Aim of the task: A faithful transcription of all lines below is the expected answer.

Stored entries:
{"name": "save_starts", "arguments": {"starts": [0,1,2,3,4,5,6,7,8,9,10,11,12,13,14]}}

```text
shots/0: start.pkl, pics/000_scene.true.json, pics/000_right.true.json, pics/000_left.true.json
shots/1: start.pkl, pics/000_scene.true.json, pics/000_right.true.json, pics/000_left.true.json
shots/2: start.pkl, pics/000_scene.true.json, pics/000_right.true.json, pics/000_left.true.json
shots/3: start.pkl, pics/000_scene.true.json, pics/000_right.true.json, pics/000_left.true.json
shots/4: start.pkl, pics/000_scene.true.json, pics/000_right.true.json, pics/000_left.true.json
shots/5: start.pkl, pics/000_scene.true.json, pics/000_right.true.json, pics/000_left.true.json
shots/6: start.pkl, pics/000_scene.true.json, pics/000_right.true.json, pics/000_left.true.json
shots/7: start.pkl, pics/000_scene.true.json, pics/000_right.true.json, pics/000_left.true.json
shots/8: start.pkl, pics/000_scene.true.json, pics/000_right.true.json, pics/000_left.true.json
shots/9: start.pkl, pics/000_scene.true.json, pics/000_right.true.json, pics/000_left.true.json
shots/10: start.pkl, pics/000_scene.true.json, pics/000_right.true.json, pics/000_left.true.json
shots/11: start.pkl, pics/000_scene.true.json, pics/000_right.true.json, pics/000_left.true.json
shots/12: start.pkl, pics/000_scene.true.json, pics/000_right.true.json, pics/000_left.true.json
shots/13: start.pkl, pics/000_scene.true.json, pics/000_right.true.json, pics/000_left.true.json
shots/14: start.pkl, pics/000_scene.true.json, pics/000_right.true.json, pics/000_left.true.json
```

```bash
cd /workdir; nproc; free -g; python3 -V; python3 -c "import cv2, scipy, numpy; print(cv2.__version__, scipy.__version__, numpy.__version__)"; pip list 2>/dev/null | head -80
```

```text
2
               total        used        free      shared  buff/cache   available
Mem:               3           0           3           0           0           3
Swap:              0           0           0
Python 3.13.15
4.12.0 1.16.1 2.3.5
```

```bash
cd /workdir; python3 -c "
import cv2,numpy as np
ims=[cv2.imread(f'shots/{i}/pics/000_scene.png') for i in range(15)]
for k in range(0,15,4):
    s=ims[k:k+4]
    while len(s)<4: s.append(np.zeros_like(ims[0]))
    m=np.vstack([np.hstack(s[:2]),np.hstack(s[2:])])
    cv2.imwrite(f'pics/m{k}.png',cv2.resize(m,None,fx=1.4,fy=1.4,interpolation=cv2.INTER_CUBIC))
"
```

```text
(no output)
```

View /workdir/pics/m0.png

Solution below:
{"name": "save_starts", "arguments": {"starts": [0,1,2,3,4,5,6,7,8,9,10,11,12,13,14]}}

```text
shots/0: start.pkl, pics/000_scene.true.json, pics/000_right.true.json, pics/000_left.true.json
shots/1: start.pkl, pics/000_scene.true.json, pics/000_right.true.json, pics/000_left.true.json
shots/2: start.pkl, pics/000_scene.true.json, pics/000_right.true.json, pics/000_left.true.json
shots/3: start.pkl, pics/000_scene.true.json, pics/000_right.true.json, pics/000_left.true.json
shots/4: start.pkl, pics/000_scene.true.json, pics/000_right.true.json, pics/000_left.true.json
shots/5: start.pkl, pics/000_scene.true.json, pics/000_right.true.json, pics/000_left.true.json
shots/6: start.pkl, pics/000_scene.true.json, pics/000_right.true.json, pics/000_left.true.json
shots/7: start.pkl, pics/000_scene.true.json, pics/000_right.true.json, pics/000_left.true.json
shots/8: start.pkl, pics/000_scene.true.json, pics/000_right.true.json, pics/000_left.true.json
shots/9: start.pkl, pics/000_scene.true.json, pics/000_right.true.json, pics/000_left.true.json
shots/10: start.pkl, pics/000_scene.true.json, pics/000_right.true.json, pics/000_left.true.json
shots/11: start.pkl, pics/000_scene.true.json, pics/000_right.true.json, pics/000_left.true.json
shots/12: start.pkl, pics/000_scene.true.json, pics/000_right.true.json, pics/000_left.true.json
shots/13: start.pkl, pics/000_scene.true.json, pics/000_right.true.json, pics/000_left.true.json
shots/14: start.pkl, pics/000_scene.true.json, pics/000_right.true.json, pics/000_left.true.json
```

```bash
cd /workdir; nproc; free -g; python3 -V; python3 -c "import cv2, scipy, numpy; print(cv2.__version__, scipy.__version__, numpy.__version__)"; pip list 2>/dev/null | head -80
```

```text
2
               total        used        free      shared  buff/cache   available
Mem:               3           0           3           0           0           3
Swap:              0           0           0
Python 3.13.15
4.12.0 1.16.1 2.3.5
```

```bash
cd /workdir; python3 -c "
import cv2,numpy as np
ims=[cv2.imread(f'shots/{i}/pics/000_scene.png') for i in range(15)]
for k in range(0,15,4):
    s=ims[k:k+4]
    while len(s)<4: s.append(np.zeros_like(ims[0]))
    m=np.vstack([np.hstack(s[:2]),np.hstack(s[2:])])
    cv2.imwrite(f'pics/m{k}.png',cv2.resize(m,None,fx=1.4,fy=1.4,interpolation=cv2.INTER_CUBIC))
"
```

```text
(no output)
```

View /workdir/pics/m0.png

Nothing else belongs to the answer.